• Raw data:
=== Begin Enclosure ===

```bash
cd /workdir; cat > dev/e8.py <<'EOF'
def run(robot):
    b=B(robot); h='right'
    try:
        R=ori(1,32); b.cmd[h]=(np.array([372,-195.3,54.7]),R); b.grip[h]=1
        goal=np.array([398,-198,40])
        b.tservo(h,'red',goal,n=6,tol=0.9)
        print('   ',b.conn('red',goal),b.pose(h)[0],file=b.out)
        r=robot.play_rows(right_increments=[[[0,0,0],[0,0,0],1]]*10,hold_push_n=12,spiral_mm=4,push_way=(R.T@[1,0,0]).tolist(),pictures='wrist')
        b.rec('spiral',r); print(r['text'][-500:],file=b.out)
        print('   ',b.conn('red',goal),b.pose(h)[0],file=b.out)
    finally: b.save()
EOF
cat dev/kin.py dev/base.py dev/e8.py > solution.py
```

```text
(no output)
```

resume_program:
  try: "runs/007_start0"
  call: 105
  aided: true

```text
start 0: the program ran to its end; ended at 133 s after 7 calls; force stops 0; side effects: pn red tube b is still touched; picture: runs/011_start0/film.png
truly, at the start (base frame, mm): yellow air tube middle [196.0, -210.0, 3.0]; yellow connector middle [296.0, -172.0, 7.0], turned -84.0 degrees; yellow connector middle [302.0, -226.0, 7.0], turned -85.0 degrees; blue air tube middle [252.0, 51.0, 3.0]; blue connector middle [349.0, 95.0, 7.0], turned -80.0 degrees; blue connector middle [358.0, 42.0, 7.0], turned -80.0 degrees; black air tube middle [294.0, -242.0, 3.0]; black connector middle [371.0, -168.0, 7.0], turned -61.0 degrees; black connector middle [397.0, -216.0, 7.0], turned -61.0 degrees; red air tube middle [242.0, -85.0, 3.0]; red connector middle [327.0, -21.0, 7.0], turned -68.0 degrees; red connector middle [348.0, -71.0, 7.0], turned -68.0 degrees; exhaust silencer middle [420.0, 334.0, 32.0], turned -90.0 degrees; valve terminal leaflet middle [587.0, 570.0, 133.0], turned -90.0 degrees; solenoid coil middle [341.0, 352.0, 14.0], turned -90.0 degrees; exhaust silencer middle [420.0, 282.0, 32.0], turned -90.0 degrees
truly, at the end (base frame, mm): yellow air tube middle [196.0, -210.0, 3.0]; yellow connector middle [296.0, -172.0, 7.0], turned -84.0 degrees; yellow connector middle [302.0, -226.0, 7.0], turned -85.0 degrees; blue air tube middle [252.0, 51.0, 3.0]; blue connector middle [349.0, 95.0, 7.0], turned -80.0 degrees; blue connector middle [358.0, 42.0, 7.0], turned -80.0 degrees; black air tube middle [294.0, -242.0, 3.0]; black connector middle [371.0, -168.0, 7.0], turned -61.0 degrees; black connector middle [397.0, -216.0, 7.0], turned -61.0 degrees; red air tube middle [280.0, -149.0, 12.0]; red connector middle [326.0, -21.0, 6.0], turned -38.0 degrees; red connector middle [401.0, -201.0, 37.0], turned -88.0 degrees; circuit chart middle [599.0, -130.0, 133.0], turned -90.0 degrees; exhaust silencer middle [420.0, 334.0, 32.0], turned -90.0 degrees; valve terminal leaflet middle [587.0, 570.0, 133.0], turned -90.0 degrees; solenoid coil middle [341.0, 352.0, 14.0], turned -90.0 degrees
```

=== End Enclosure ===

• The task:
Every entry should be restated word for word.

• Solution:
```bash
cd /workdir; cat > dev/e8.py <<'EOF'
def run(robot):
    b=B(robot); h='right'
    try:
        R=ori(1,32); b.cmd[h]=(np.array([372,-195.3,54.7]),R); b.grip[h]=1
        goal=np.array([398,-198,40])
        b.tservo(h,'red',goal,n=6,tol=0.9)
        print('   ',b.conn('red',goal),b.pose(h)[0],file=b.out)
        r=robot.play_rows(right_increments=[[[0,0,0],[0,0,0],1]]*10,hold_push_n=12,spiral_mm=4,push_way=(R.T@[1,0,0]).tolist(),pictures='wrist')
        b.rec('spiral',r); print(r['text'][-500:],file=b.out)
        print('   ',b.conn('red',goal),b.pose(h)[0],file=b.out)
    finally: b.save()
EOF
cat dev/kin.py dev/base.py dev/e8.py > solution.py
```

```text
(no output)
```

resume_program:
  try: "runs/007_start0"
  call: 105
  aided: true

```text
start 0: the program ran to its end; ended at 133 s after 7 calls; force stops 0; side effects: pn red tube b is still touched; picture: runs/011_start0/film.png
truly, at the start (base frame, mm): yellow air tube middle [196.0, -210.0, 3.0]; yellow connector middle [296.0, -172.0, 7.0], turned -84.0 degrees; yellow connector middle [302.0, -226.0, 7.0], turned -85.0 degrees; blue air tube middle [252.0, 51.0, 3.0]; blue connector middle [349.0, 95.0, 7.0], turned -80.0 degrees; blue connector middle [358.0, 42.0, 7.0], turned -80.0 degrees; black air tube middle [294.0, -242.0, 3.0]; black connector middle [371.0, -168.0, 7.0], turned -61.0 degrees; black connector middle [397.0, -216.0, 7.0], turned -61.0 degrees; red air tube middle [242.0, -85.0, 3.0]; red connector middle [327.0, -21.0, 7.0], turned -68.0 degrees; red connector middle [348.0, -71.0, 7.0], turned -68.0 degrees; exhaust silencer middle [420.0, 334.0, 32.0], turned -90.0 degrees; valve terminal leaflet middle [587.0, 570.0, 133.0], turned -90.0 degrees; solenoid coil middle [341.0, 352.0, 14.0], turned -90.0 degrees; exhaust silencer middle [420.0, 282.0, 32.0], turned -90.0 degrees
truly, at the end (base frame, mm): yellow air tube middle [196.0, -210.0, 3.0]; yellow connector middle [296.0, -172.0, 7.0], turned -84.0 degrees; yellow connector middle [302.0, -226.0, 7.0], turned -85.0 degrees; blue air tube middle [252.0, 51.0, 3.0]; blue connector middle [349.0, 95.0, 7.0], turned -80.0 degrees; blue connector middle [358.0, 42.0, 7.0], turned -80.0 degrees; black air tube middle [294.0, -242.0, 3.0]; black connector middle [371.0, -168.0, 7.0], turned -61.0 degrees; black connector middle [397.0, -216.0, 7.0], turned -61.0 degrees; red air tube middle [280.0, -149.0, 12.0]; red connector middle [326.0, -21.0, 6.0], turned -38.0 degrees; red connector middle [401.0, -201.0, 37.0], turned -88.0 degrees; circuit chart middle [599.0, -130.0, 133.0], turned -90.0 degrees; exhaust silencer middle [420.0, 334.0, 32.0], turned -90.0 degrees; valve terminal leaflet middle [587.0, 570.0, 133.0], turned -90.0 degrees; solenoid coil middle [341.0, 352.0, 14.0], turned -90.0 degrees
```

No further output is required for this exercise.